Harriet Verkoelen:And in the first few years working in the hospital and meeting diabetes patients, some things did strike. I started to ask myself questions because I noticed that type two diabetes patients often needed much more, seemed to need much more insulin than type one diabetes patients did, and also we always told them to lose weight, but what they did, they always gained weight, always. And the most funny thing was, sometimes it happened that a type two diabetes patient forgot to inject his long-term insulin at night and nothing seemed to be happening. So nothing happened about the blood glucose. So that was very odd, I thought. So I started to ask these questions and I dove into insulin resistance.

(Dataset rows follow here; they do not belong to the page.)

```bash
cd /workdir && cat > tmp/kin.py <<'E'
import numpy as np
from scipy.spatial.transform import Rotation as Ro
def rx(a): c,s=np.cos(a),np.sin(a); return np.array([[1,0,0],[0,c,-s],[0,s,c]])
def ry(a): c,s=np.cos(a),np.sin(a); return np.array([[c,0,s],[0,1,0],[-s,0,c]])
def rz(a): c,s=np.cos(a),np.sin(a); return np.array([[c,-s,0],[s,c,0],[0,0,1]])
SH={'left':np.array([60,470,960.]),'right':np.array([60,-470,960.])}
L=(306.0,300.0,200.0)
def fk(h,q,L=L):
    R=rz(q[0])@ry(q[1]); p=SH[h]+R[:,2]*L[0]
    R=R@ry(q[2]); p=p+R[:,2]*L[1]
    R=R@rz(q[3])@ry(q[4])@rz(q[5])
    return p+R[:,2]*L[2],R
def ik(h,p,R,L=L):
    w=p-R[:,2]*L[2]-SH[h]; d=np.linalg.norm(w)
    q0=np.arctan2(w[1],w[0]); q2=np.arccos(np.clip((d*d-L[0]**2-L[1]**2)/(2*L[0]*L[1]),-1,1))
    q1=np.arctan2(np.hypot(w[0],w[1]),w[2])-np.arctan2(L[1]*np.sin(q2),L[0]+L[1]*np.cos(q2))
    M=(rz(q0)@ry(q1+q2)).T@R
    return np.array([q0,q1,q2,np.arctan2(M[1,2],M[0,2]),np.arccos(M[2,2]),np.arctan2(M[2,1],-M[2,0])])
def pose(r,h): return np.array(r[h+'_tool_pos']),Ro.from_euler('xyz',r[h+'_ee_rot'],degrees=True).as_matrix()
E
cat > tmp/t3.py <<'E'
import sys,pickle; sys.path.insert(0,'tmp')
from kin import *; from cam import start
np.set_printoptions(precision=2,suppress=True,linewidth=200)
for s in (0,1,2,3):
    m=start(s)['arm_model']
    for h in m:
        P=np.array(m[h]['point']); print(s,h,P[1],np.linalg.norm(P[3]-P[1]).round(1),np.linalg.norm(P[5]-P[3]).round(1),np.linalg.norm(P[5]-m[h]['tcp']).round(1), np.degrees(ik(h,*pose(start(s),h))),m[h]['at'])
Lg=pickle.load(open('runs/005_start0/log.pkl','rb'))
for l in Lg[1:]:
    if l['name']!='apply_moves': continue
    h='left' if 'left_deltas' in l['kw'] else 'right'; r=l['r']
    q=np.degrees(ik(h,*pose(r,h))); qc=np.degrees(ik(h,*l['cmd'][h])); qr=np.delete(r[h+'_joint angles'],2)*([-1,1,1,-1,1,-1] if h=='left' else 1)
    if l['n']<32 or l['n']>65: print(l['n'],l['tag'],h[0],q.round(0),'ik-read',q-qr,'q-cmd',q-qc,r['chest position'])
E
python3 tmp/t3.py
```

Harriet Verkoelen:At that moment the Adkins diet had a revival. Well, and then there was one patient that was my eye opener. She was discussing her own weight and she only ate rice, cracker, apple, not much. She said I'm always hungry, I don't eat much because I don't want to gain more weight. But then I saw that when she ate those things, her blood sugar levels rose a lot. She needed a lot of insulin and, to say it bluntly, it couldn't get much worse For her. She already had heart failure, she couldn't move, she couldn't exercise. So I told her try something different, try to cut those carbs. And then the funny thing happened her blood sugar levels dropped so her insulin could lower a lot and then she started to lose weight. So that was my eye opener, and this was well early 1990s or something.
Harriet Verkoelen:So I started to practice this more and it worked. So I studied a lot more about that and then in 2009, I wrote my first book from four and in that book about low carbohydrate lifestyle, I didn't dare to go lower than 50 grams of carbohydrates because it was very controversial at that moment and everybody got angry. What was I thinking? To advise people diabetes patients to don't eat much carbohydrates. So I wrote three books more and in 2014, I started to educate, to train further other colleagues, dietitians, to get to know more about this lifestyle.
Harriet Verkoelen:And then in 2020, I published an article about the results in my practice. I wrote about 35 patients in my practice because I came to work as a dietitian, of course, after my first book, 35 patients I saw in my practice type two diabetes patients who injected insulin and 33 came off insulin. So that's more than 90%. When they eat very little carbs, they don't need any insulin and they can lose weight and they do much, much better. So to me it's still something odd that there's not much attention to this in medical education.
Dr. Philip Ovadia:Yeah, let's set the stage a little bit. Talk about the relationship between insulin and weight gain.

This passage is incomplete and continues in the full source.